In the October issue of Thrombosis and Haemostasis, Talens et al[1] proposed a general physiological role for certain plasma proteins previously shown
to bind strongly but noncovalently to fibrinogen and/or fibrin. After excluding the
proteins with known hemostatic activities, the authors recognized that some of the
remaining fibrin-bound proteins (clusterin, haptoglobin, α2-macroglobulin, apolipoproteins
E and AI, albumin, serum amyloid P, and α1-antitrypsin) belong to a family of “extracellular
chaperones.”[2] Chaperones assist in refolding misfolded proteins in the endoplasmic reticulum,
keeping them soluble by inhibiting aggregation, and facilitating intracellular protein
trafficking. This concept has been extended to extracellular fluids, including blood,
for several proteins that share functional properties with intracellular chaperones.

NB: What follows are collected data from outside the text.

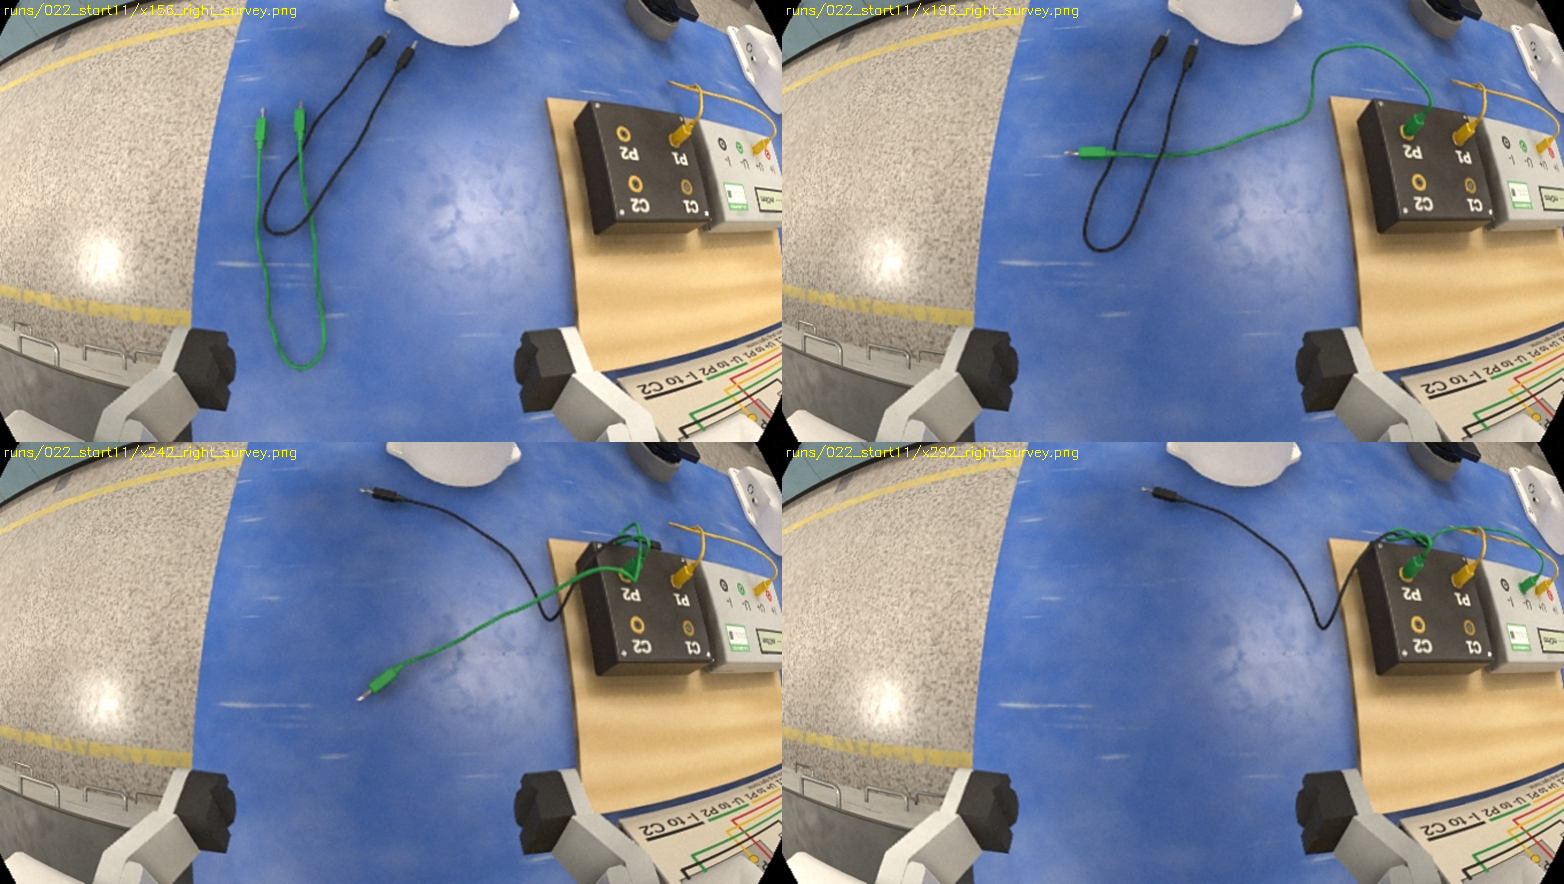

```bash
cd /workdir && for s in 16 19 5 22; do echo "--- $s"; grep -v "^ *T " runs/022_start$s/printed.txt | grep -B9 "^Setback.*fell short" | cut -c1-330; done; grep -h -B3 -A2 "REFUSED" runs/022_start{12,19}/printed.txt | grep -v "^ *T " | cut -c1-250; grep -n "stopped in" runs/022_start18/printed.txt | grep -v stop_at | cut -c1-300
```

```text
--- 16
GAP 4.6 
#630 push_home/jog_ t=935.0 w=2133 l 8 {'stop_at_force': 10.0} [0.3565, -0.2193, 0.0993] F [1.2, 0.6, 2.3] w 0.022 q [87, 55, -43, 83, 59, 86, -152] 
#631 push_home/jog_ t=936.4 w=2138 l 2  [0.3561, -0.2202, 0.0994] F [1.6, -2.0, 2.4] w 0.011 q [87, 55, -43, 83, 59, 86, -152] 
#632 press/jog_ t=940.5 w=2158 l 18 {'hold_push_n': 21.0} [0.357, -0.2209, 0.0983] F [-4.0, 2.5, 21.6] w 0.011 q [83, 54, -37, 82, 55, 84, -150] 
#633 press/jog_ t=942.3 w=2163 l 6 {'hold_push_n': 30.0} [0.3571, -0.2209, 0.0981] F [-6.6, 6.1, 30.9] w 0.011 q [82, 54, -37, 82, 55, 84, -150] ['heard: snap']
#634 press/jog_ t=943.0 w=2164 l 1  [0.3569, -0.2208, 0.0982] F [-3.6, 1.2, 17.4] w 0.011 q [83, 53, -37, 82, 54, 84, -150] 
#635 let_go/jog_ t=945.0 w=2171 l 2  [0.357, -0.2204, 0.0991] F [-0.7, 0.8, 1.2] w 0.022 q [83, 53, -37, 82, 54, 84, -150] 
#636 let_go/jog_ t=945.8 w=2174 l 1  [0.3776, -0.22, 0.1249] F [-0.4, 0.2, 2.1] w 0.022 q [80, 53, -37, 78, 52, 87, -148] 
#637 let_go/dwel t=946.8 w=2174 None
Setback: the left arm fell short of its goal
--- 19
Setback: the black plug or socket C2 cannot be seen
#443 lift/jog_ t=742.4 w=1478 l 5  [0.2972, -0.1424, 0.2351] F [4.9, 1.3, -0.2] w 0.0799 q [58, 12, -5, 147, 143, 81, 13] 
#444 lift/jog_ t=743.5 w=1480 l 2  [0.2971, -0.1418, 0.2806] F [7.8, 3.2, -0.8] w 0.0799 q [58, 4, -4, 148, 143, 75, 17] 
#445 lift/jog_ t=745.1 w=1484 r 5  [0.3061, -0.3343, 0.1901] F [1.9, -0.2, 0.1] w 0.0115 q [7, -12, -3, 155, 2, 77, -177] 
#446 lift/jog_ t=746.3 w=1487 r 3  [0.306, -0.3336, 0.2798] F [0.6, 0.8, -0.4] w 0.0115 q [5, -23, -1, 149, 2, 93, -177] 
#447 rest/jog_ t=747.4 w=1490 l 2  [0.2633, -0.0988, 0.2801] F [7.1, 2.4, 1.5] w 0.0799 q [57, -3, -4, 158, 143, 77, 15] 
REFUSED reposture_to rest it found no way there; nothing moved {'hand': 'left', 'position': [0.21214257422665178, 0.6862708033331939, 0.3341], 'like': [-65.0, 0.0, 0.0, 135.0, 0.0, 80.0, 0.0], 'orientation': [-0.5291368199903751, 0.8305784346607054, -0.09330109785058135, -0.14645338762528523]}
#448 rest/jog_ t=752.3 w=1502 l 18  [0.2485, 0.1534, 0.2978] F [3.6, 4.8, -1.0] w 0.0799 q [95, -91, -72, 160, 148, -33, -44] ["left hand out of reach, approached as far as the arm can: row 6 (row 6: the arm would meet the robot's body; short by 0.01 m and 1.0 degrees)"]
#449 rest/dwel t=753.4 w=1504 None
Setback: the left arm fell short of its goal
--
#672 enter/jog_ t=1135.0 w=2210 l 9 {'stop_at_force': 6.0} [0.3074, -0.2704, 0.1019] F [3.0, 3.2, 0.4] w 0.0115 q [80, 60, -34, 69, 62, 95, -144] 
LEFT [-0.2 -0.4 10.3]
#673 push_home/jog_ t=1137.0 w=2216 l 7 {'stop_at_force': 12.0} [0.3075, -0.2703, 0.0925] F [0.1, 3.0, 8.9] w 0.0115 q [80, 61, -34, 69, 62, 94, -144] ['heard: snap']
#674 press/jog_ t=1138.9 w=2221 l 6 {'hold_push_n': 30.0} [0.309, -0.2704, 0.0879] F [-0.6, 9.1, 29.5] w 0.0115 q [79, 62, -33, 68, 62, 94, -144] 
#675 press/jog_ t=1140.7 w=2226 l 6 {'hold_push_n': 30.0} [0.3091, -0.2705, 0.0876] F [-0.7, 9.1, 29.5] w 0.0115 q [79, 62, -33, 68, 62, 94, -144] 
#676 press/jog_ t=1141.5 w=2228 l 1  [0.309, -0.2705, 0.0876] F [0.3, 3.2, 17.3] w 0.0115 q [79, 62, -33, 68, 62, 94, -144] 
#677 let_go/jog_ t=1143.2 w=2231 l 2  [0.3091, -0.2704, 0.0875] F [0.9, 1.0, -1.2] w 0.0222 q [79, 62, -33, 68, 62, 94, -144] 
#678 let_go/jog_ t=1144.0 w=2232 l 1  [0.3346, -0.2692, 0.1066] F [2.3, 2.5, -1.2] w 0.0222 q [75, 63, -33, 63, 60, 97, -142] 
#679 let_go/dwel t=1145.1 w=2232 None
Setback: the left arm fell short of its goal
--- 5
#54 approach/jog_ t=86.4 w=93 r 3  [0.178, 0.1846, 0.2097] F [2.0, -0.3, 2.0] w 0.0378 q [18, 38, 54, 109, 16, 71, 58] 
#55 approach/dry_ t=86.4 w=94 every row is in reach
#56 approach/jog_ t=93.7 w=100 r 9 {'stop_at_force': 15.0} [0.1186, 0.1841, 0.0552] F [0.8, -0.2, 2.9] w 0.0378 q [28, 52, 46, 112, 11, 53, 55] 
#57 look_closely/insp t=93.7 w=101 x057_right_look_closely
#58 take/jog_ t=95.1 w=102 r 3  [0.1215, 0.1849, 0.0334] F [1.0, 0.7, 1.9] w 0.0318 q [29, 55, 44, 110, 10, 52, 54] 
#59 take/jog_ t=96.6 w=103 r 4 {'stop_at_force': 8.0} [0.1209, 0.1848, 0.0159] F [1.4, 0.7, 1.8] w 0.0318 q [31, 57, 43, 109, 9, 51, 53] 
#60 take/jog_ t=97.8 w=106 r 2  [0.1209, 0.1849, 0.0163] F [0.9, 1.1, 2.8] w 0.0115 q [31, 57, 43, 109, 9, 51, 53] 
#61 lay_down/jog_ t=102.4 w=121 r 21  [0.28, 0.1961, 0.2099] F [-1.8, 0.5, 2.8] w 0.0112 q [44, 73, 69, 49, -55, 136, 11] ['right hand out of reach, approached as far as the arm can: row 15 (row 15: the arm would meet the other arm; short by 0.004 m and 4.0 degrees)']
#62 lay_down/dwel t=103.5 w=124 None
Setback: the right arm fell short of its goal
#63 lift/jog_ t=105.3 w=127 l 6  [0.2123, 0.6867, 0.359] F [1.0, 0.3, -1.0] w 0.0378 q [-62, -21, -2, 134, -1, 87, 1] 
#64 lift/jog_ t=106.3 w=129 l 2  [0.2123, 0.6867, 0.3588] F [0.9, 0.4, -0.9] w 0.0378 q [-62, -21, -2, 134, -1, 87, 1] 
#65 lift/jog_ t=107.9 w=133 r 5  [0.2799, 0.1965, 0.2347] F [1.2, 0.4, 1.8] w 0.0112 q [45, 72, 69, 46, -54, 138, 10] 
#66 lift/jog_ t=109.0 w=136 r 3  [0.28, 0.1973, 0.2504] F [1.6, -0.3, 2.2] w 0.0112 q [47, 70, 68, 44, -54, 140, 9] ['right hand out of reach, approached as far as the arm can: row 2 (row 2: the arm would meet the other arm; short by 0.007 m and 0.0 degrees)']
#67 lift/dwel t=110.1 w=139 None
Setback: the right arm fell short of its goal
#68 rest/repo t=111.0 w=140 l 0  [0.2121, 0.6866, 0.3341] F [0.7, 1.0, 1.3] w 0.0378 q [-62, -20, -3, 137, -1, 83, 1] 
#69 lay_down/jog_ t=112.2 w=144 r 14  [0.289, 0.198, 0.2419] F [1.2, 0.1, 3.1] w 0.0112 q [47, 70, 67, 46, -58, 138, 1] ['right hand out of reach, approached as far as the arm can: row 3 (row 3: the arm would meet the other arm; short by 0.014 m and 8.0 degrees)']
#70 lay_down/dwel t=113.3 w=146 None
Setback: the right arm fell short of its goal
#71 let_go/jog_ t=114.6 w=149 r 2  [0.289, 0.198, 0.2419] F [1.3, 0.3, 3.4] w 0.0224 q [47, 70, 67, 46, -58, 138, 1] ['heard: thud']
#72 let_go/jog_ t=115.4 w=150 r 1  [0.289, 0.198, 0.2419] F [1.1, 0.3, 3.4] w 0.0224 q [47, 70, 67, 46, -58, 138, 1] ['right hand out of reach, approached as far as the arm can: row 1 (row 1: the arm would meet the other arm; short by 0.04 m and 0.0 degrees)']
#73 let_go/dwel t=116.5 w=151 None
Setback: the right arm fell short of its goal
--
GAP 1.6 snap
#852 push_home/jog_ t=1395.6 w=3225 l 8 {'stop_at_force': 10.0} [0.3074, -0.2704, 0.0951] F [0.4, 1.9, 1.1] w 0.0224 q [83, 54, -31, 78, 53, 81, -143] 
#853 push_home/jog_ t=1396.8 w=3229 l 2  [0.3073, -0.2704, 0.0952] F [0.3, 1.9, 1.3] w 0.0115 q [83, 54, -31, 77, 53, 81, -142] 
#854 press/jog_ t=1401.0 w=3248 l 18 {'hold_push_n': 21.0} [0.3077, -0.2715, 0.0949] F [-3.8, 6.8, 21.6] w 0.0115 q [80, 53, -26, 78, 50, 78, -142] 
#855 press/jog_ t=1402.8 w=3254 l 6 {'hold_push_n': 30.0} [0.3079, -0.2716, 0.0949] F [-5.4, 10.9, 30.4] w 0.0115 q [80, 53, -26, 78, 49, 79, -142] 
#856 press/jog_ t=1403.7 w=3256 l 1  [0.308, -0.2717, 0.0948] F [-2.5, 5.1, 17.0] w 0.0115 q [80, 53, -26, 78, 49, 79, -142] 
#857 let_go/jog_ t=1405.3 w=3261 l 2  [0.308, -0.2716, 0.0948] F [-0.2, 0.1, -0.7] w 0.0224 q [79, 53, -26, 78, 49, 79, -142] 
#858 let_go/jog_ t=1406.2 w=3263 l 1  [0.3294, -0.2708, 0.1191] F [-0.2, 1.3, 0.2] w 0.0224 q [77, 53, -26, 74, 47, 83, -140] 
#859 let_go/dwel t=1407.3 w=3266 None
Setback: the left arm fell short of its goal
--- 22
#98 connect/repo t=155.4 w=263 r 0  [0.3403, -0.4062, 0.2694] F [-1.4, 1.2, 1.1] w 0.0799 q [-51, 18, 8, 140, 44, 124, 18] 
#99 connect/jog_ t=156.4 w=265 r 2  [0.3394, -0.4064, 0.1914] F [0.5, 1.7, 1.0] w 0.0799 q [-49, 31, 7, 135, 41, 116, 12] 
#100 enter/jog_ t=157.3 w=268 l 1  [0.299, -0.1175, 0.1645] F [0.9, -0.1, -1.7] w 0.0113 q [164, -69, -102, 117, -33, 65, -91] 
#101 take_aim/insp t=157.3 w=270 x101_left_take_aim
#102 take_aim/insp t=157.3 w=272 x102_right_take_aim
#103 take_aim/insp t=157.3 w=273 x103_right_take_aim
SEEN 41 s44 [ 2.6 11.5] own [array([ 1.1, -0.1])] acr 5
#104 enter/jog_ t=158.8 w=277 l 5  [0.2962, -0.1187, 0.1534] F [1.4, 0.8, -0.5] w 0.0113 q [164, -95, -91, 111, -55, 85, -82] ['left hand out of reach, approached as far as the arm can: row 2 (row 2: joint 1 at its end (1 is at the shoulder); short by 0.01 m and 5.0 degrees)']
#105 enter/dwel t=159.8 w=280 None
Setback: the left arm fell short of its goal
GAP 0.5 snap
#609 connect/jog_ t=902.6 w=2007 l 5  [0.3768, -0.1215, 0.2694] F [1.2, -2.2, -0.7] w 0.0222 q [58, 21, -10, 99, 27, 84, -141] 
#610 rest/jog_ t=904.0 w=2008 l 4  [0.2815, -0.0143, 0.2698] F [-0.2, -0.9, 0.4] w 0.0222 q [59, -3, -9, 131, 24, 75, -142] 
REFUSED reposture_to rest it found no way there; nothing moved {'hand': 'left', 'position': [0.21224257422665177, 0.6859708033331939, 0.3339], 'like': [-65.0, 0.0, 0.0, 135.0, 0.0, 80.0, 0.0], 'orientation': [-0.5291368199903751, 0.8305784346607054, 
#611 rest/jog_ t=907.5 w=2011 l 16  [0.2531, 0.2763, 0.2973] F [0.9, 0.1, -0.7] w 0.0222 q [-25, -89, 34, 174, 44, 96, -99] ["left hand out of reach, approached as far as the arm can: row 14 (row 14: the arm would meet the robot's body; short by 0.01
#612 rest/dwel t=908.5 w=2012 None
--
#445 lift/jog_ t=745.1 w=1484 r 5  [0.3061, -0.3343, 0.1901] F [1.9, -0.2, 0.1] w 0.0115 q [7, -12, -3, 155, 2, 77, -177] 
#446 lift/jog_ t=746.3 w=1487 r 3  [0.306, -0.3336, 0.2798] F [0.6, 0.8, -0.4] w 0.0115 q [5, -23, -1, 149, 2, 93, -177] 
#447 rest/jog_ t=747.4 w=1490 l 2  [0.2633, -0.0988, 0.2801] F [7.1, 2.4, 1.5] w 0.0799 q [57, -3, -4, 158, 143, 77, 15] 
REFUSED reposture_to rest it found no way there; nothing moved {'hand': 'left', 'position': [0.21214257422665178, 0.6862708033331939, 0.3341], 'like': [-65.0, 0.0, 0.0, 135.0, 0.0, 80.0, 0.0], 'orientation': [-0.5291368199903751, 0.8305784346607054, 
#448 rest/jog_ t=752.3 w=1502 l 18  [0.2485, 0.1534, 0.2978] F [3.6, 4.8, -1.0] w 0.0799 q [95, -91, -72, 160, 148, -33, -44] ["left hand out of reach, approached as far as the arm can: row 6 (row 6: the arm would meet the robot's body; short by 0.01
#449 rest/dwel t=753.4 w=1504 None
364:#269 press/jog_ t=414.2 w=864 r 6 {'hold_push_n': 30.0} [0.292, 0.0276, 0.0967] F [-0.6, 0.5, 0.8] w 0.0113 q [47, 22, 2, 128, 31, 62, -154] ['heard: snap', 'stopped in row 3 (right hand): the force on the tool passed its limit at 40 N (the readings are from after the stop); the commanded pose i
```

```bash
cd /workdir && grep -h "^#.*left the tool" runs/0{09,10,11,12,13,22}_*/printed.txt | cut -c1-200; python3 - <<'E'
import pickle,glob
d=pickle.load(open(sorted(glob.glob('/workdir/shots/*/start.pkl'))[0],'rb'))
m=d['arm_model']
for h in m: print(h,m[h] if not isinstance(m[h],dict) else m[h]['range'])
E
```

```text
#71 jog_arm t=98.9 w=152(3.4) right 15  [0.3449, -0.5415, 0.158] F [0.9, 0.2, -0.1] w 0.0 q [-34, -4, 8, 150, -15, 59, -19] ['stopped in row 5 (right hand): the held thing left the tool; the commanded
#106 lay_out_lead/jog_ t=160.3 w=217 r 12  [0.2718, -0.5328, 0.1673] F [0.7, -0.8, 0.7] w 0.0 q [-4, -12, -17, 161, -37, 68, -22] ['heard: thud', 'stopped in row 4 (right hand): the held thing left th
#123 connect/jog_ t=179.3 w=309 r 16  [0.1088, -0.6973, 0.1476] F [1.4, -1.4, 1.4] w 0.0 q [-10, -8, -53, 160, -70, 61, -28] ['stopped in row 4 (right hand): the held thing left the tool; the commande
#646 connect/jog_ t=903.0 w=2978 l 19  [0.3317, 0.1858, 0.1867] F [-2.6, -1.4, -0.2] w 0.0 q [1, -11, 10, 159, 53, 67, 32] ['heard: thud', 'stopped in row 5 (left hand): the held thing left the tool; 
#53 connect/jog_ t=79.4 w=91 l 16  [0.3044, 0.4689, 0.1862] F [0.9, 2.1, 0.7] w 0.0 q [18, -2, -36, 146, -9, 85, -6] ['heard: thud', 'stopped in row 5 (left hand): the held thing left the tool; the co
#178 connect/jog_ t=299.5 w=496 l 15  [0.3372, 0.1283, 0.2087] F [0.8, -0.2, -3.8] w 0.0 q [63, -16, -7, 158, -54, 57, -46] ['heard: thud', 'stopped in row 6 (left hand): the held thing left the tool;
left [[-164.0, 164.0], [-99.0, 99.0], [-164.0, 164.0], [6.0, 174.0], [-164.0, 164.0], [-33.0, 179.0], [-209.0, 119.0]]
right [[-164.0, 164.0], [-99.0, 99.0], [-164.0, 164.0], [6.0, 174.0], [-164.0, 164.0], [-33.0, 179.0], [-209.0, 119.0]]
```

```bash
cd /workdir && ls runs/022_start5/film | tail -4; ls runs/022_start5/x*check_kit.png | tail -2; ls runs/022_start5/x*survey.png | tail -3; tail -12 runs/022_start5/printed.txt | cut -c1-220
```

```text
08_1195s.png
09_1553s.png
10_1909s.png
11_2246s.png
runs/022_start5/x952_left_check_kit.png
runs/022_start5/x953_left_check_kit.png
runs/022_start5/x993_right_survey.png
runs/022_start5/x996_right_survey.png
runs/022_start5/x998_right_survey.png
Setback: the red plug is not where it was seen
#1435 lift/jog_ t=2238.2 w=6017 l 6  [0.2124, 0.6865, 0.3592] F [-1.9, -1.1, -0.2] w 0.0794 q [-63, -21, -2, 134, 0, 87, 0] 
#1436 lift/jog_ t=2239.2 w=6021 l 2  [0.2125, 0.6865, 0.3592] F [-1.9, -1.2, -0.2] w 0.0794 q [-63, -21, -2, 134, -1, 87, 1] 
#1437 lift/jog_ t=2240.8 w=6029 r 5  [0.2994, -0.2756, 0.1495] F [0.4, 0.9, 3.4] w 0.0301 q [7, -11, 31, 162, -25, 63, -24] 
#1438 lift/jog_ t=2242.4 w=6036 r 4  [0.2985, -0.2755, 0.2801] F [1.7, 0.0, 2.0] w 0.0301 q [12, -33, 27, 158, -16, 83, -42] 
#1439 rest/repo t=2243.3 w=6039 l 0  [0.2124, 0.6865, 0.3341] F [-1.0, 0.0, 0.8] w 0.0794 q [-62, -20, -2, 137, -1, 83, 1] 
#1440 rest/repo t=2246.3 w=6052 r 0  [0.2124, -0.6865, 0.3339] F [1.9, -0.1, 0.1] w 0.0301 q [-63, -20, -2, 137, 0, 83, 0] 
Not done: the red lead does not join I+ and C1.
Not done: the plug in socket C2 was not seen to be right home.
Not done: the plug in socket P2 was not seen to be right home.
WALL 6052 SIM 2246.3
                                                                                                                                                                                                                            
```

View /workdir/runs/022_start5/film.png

The authors hypothesized that fibrin formation is analogous to protein deposition
diseases known to result from aggregation of misfolded proteins and that the extracellular
chaperones can prevent fibrin formation and/or eliminate aged fibrinogen and fibrin
once it has done its job. To prove this hypothesis, the authors established a parallelism
between binding of the nonhemostatic plasma proteins to fibrin and the content of
cross-β-structures in fibrinogen and fibrin, a signature of protein misfolding or
unfolding. The cross-β-structures in fibrinogen and fibrin were formed by prolonged
heating of plasma (mimicking unfolding that occurs with aging) as well as upon enzymatic
conversion of fibrinogen to fibrin, in which formation of β-structures can occur.[1]
[3] Also, the authors showed an inhibitory effect of caseins (known as milk chaperones)
on fibrin formation.
It seems plausible that binding of certain plasma proteins targets both old fibrinogen
and fibrin for clearance from the intravascular space and facilitates their proteolytic
degradation, although the evidence so far is indirect. Whether or not the specific
interactions of nonhemostatic plasma proteins can modulate fibrin(ogen) turnover is
an intriguing idea that requires further investigation.